Une fête pour Lumumba

Christian Schiaretti fait danser la pièce d’Aimé Césaire consacrée au héros congolais.

Gilles Costaz  • 7 novembre 2013 abonné·es

Aimé Césaire a 43 ans quand il écrit sa troisième pièce, Une saison au Congo, consacrée à Patrice Lumumba. On est en 1966. Lumumba, le principal acteur de l’indépendance du Congo, a été assassiné en 1961. L’auteur antillais n’écrit pas tout à fait à chaud, il lit beaucoup de documents sur un homme politique qu’il a à peine connu mais dont il a suivi avec admiration l’action dans la contestation puis comme Premier ministre météorique – il aura exercé le pouvoir à peine trois mois.

La « saison » dont traite la pièce, c’est à peu près l’année 1960. Les Belges accordent l’indépendance au Congo mais ne comptent pas retirer leurs réseaux. Lumumba, à la tête du gouvernement, met en place une véritable autonomie. Il est contesté par le président Kasa-Vubu et le secrétaire d’État Mobutu – encouragés par les Belges et l’ONU –, et fragilisé par la sécession du Katanga. Le voilà jeté dehors, puis au cachot, puis abattu. Cinq ans après, Mobutu, devenu président, fait tirer dans la foule qui crie le nom de Lumumba. Telle est la trame déroulée, où Césaire a changé certains noms pour les caricaturer (Mobutu devient Mokutu), mais pas celui de Lumumba. Une saison au Congo est presque une pièce injouable, bien qu’elle ait été immédiatement créée par une troupe belge en 1966 et montée en France en 1967 par Jean-Marie Serreau. C’est une énorme farce tragique, portée par un lyrisme cinglant et un chant d’amour désespéré. L’écriture alterne une réalité quasi journalistique et la transformation des faits par la comédie et l’envol poétique.
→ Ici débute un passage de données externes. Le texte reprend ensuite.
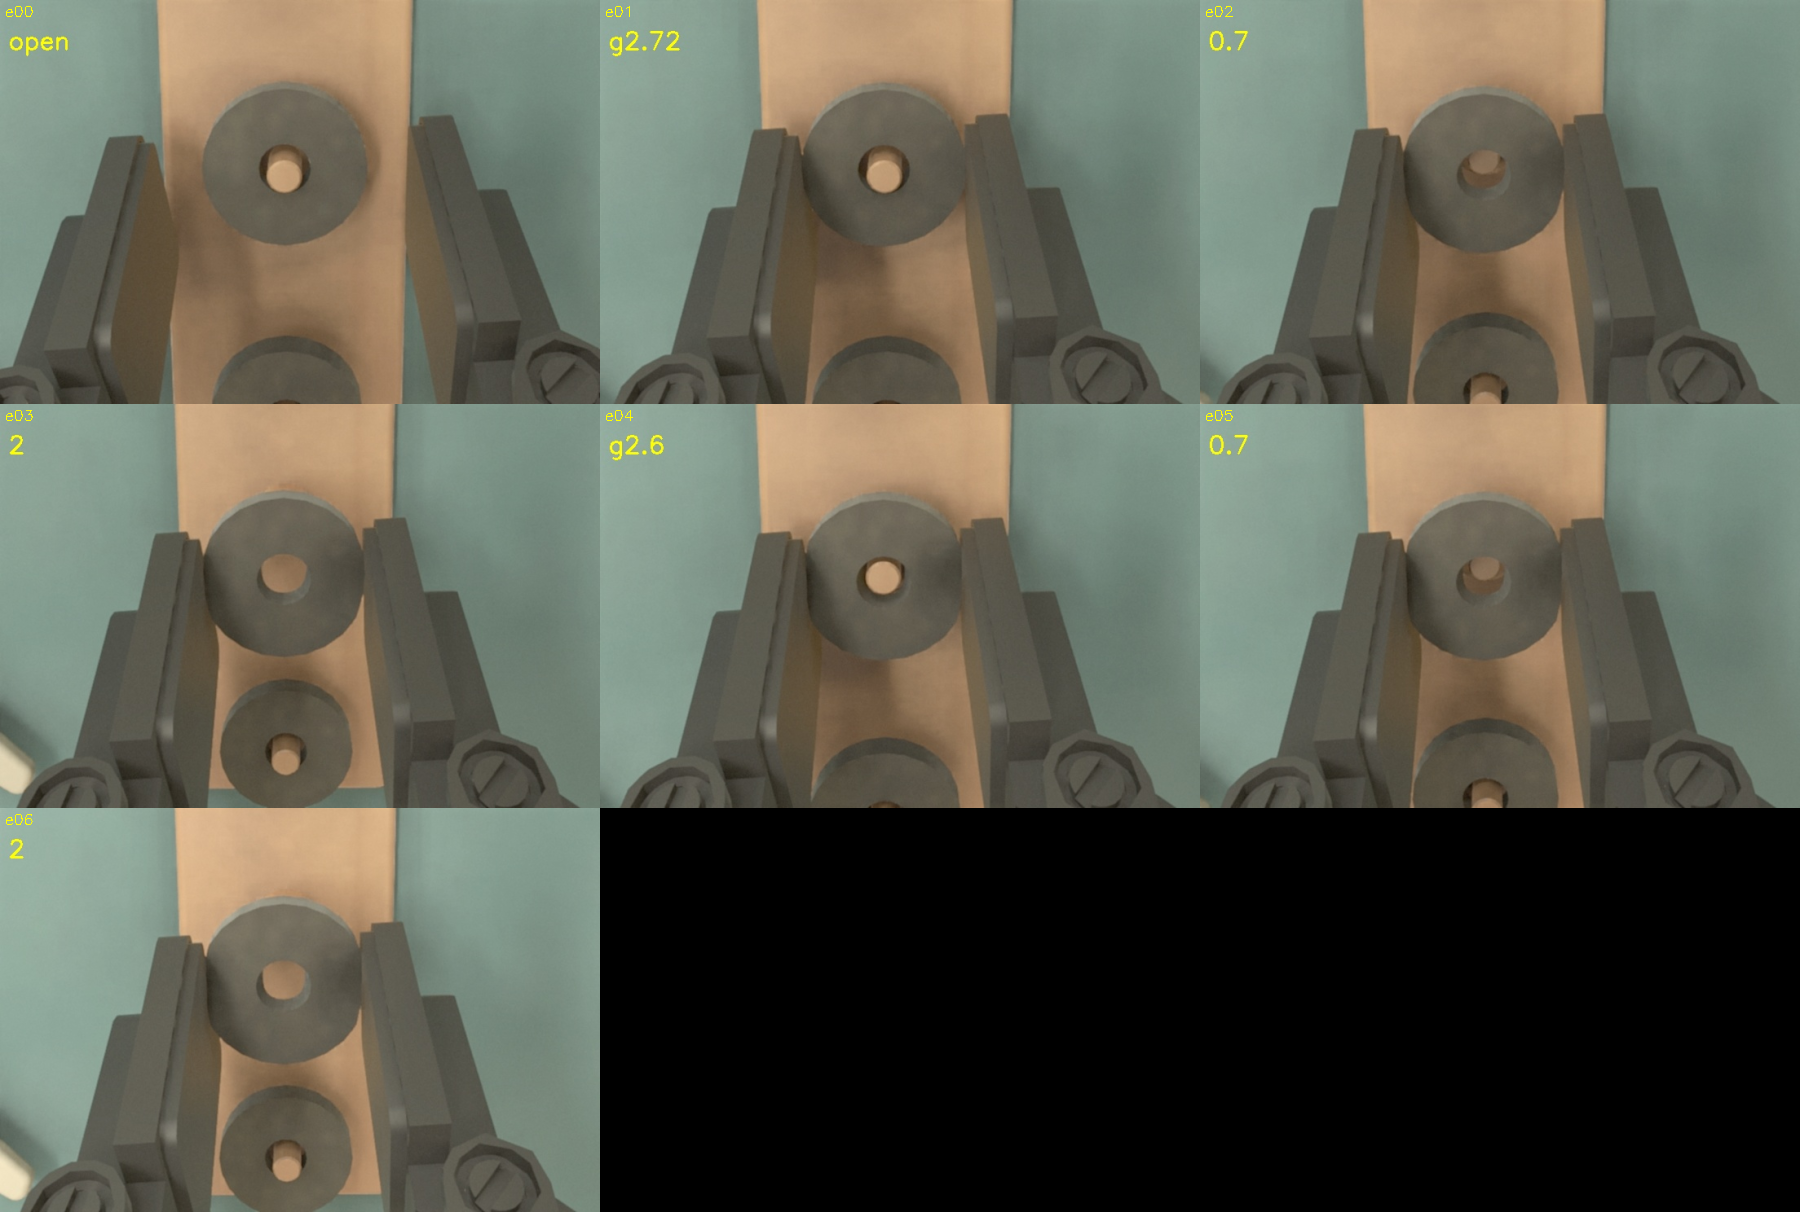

Christian Schiaretti, premier homme de théâtre à s’intéresser à cette pièce depuis des années, jette beaucoup de moyens dans la bataille : 37 comédiens et musiciens, la participation du collectif burkinabé Béneeré, la production du TNP, les conseils de l’écrivain Daniel Maximin, etc. Avec sa scénographe Fanny Gamet, il invente une forme qui tient de la place du marché, de la piste de danse et du rond-point des ponts et chaussées. Les hommes politiques et le peuple ne cessent d’aller et de venir dans un charivari toujours clair. Marc Zinga, en Lumumba, déploie une tension d’athlète. La soirée danse plus qu’Aimé Césaire ne l’avait imaginé. De telle sorte que la poésie politique y a vraiment des ailes.